Ver. 24. “ And those who were sent were of the Pharisees.

We translate according to the T. R., which is in conformity with the majority of the Mjj., with the Mnn., and with the greater part of the Vss. According to this reading, the participle ἀπεσταλμενοι, sent, is defined by the article οἱ, the; it is the subject of the sentence. The design of this remark added here by John is easily understood; it is to explain the question which is to follow. John likes to supply in this way, as a narrative progresses, the circumstances, omitted at first, which serve gradually to explain it; comp. John 1:41; John 1:45; John 4:30; John 9:14; John 11:5; John 11:18; John 13:23, etc. The Pharisees were the ultra conservatives in Israel; no one could have been shocked more than they by the innovation which John the Baptist had taken it upon himself to make in introducing baptism. Lustrations undoubtedly formed a part of the Jewish worship. It is even maintained that the pagan proselytes were subjected to a complete bath, on occasion of their passing over to Judaism. But the application of this symbol of entire pollution to the members of the theocratic people was so strange an innovation, that it must have awakened in the highest degree the susceptibility of the authorities who were guardians of the rites, and very particularly that of the party most attached to tradition. The Pharisaic element also was the main one in the deputation which the Sanhedrim had chosen.

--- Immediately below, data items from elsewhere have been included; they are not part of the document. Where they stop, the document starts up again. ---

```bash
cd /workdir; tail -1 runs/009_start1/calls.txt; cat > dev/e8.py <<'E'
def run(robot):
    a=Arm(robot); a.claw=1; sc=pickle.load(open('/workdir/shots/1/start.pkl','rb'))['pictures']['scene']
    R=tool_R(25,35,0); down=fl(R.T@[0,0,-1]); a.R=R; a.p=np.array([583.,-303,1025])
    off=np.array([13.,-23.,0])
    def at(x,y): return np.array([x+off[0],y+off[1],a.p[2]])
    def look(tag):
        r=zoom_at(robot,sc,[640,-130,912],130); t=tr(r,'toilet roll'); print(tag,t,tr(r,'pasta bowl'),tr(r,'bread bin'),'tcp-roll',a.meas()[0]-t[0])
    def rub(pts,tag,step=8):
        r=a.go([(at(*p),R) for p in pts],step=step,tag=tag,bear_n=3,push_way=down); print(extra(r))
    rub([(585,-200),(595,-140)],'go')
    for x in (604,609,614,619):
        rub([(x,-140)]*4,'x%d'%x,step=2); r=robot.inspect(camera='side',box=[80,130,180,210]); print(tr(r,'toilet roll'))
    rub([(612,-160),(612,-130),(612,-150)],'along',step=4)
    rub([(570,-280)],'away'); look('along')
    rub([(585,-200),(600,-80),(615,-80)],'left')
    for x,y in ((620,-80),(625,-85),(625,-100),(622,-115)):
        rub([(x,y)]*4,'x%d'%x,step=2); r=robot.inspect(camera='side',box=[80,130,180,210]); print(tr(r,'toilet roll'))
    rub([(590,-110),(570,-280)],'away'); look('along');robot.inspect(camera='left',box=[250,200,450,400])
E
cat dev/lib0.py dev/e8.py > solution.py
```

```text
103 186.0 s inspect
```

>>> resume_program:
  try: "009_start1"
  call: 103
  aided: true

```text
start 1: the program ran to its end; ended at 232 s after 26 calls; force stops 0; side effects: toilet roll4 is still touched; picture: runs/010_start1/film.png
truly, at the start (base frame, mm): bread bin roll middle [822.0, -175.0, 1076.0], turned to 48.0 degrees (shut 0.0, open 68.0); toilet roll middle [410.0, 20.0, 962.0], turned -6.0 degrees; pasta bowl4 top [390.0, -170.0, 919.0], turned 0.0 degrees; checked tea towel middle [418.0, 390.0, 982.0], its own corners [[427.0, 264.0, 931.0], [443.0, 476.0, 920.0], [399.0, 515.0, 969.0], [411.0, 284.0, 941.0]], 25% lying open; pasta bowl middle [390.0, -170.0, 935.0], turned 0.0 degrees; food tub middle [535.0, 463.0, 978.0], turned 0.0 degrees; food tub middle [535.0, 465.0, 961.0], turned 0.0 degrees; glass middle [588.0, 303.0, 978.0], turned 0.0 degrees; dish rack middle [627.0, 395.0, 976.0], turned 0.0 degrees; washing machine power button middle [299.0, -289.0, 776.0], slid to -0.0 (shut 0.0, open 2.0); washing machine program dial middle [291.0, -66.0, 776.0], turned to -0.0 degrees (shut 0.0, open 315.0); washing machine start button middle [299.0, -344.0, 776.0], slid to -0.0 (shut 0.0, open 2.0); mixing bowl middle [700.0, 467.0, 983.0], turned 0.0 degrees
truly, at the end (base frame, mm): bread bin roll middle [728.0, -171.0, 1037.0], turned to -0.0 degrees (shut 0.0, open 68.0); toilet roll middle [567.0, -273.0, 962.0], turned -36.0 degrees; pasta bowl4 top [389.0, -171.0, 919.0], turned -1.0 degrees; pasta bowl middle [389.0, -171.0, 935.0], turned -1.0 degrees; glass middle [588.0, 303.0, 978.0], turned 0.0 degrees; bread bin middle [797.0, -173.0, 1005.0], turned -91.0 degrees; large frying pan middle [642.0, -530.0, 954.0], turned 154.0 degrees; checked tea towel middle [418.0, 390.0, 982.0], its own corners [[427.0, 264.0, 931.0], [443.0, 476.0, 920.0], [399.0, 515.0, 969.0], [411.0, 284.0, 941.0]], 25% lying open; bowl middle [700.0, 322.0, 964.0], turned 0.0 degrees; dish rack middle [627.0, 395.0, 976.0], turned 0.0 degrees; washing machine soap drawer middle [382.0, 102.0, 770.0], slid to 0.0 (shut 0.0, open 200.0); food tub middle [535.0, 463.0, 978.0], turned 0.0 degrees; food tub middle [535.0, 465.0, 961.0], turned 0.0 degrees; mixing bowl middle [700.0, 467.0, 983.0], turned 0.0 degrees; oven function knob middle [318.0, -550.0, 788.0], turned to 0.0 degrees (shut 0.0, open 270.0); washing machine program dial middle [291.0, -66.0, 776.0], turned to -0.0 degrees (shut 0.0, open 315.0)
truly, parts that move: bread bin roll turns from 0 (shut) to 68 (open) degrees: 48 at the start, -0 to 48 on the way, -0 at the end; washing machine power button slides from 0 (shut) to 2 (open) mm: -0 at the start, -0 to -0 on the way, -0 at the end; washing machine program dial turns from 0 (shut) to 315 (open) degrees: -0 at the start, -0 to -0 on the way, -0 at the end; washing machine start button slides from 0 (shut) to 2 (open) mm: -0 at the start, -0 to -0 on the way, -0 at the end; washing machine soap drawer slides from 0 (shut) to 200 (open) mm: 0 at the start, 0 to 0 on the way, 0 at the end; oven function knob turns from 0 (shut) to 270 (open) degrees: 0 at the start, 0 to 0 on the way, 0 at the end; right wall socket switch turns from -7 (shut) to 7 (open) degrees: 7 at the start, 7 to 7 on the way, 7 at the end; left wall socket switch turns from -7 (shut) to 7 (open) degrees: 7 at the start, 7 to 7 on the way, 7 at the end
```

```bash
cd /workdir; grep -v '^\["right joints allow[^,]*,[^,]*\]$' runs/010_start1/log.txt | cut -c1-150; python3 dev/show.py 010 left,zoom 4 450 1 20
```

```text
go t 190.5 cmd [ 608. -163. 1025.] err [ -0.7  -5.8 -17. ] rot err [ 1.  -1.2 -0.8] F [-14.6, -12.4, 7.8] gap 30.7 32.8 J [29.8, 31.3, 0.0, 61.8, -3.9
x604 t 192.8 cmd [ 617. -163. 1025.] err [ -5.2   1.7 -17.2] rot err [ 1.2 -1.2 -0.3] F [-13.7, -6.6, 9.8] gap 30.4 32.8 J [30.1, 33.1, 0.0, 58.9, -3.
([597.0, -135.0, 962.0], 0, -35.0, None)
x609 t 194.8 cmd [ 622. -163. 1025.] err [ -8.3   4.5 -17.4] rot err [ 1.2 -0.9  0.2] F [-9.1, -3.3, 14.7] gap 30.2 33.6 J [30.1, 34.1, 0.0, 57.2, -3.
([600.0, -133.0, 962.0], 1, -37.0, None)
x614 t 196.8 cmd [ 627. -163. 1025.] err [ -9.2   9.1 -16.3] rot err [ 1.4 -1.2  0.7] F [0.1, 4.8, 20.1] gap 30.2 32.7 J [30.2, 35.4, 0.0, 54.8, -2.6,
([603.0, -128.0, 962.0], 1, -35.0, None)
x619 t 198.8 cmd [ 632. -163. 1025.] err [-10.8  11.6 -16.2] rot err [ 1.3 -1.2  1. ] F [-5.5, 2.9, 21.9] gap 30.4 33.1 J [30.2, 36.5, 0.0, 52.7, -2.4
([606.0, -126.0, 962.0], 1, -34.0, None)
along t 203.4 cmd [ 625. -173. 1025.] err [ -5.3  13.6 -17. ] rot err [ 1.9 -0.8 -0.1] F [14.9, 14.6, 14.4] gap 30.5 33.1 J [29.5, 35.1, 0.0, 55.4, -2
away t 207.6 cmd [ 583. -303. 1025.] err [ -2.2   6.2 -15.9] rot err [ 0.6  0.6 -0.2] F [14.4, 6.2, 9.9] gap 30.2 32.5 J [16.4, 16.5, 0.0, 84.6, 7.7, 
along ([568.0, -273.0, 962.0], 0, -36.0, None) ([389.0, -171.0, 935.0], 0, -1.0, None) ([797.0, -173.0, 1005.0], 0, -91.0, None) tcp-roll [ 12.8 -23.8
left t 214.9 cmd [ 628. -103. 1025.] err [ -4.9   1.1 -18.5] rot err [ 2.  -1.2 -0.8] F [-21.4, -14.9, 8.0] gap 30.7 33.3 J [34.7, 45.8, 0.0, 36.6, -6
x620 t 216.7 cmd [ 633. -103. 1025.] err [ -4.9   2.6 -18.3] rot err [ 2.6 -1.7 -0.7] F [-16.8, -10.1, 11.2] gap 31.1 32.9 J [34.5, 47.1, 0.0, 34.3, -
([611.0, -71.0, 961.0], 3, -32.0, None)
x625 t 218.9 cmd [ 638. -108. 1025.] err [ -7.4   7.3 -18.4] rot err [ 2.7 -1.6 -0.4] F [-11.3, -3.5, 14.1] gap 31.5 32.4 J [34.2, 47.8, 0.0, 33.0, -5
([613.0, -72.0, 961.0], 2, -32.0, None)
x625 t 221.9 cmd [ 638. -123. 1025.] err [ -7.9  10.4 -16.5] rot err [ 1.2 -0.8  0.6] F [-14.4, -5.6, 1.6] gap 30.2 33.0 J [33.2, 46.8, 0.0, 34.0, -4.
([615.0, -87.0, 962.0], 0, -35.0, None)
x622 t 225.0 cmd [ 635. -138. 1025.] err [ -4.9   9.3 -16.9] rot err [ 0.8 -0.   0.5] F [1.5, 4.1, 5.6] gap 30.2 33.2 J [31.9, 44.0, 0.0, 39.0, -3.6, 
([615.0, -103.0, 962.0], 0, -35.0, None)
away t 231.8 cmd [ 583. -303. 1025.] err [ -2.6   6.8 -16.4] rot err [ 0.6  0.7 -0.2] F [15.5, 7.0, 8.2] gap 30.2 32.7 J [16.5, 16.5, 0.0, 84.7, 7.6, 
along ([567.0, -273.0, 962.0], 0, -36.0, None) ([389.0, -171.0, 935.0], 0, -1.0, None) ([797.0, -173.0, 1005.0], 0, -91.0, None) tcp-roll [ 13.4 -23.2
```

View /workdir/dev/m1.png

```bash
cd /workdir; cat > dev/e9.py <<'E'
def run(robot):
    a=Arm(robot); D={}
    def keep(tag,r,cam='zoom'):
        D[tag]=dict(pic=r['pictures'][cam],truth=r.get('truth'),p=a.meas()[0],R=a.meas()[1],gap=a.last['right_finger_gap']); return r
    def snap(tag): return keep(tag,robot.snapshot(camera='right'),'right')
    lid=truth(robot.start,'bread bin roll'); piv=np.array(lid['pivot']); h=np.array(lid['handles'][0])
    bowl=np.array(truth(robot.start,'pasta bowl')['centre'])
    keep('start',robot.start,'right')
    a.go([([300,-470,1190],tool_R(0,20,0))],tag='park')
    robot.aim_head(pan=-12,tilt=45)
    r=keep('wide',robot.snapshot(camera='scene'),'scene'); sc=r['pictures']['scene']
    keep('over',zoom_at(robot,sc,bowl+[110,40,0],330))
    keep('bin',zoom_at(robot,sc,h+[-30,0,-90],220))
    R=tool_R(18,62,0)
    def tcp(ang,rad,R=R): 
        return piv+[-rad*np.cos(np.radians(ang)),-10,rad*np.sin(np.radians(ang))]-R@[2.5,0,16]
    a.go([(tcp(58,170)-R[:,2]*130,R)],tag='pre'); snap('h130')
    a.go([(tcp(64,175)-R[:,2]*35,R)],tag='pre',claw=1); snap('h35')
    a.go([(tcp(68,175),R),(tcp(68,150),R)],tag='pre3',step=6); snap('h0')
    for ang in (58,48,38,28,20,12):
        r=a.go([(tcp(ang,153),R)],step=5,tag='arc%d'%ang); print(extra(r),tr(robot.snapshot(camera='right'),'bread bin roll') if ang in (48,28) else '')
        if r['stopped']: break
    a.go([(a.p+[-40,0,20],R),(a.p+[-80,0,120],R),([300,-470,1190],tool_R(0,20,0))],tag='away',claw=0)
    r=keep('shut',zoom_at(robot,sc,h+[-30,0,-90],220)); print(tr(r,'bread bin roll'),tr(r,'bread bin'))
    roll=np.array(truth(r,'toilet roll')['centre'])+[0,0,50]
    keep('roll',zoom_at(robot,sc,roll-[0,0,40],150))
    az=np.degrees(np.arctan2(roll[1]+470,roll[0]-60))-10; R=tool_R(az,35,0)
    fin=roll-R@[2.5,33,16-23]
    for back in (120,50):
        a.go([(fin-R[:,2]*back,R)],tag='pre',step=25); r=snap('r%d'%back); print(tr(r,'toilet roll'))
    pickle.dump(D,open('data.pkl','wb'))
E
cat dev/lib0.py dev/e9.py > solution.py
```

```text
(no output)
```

We see how skillfully the plan of the examination had been laid; first of all, the question relative to the mission; then, that which concerned the rite; for the latter depended on the former. Nothing can be more simple than the course of the narrative, as thus understood. This mode of explaining the intention of the remark in John 1:24 appears to me more natural than that of Weiss and Keil, according to which John would thereby characterize the spirit of unbelief which animated the interrogators of the Baptist. The fact of their unbelief not being noticed in the narrative, did not demand explanation. Opposed to the reading of the T. R. there is another supported by the Alexandrian authorities and by Origen, and adopted by Tischendorf, and Westcott and Hort, which rejects the article οἱ before ἀπεσταλμένοι; the meaning is: “and they had been sent from the Pharisees,” or, as Origen understood it: “and there were persons sent (come) from the Pharisees,” as if the question were of another deputation than that of John 1:19. Neither the one nor the other of these meanings is possible. For the Pharisees did not form an officially constituted body, from which a proceeding like this which is here spoken of could have started. The Alexandrian reading is, therefore, indefensible, as, in this instance, Weiss and Keil themselves acknowledge. It is, probably, as is so frequently the case, an arbitrary correction by Origen, to serve his false interpretation of this whole passage, from the end of the Prologue. Weiss and Keil see here a mere case of negligence of a copyist arising from the preceding καί, in which the οἱ was lost. But how many similar errors should we not have, in that case, in the New Testament!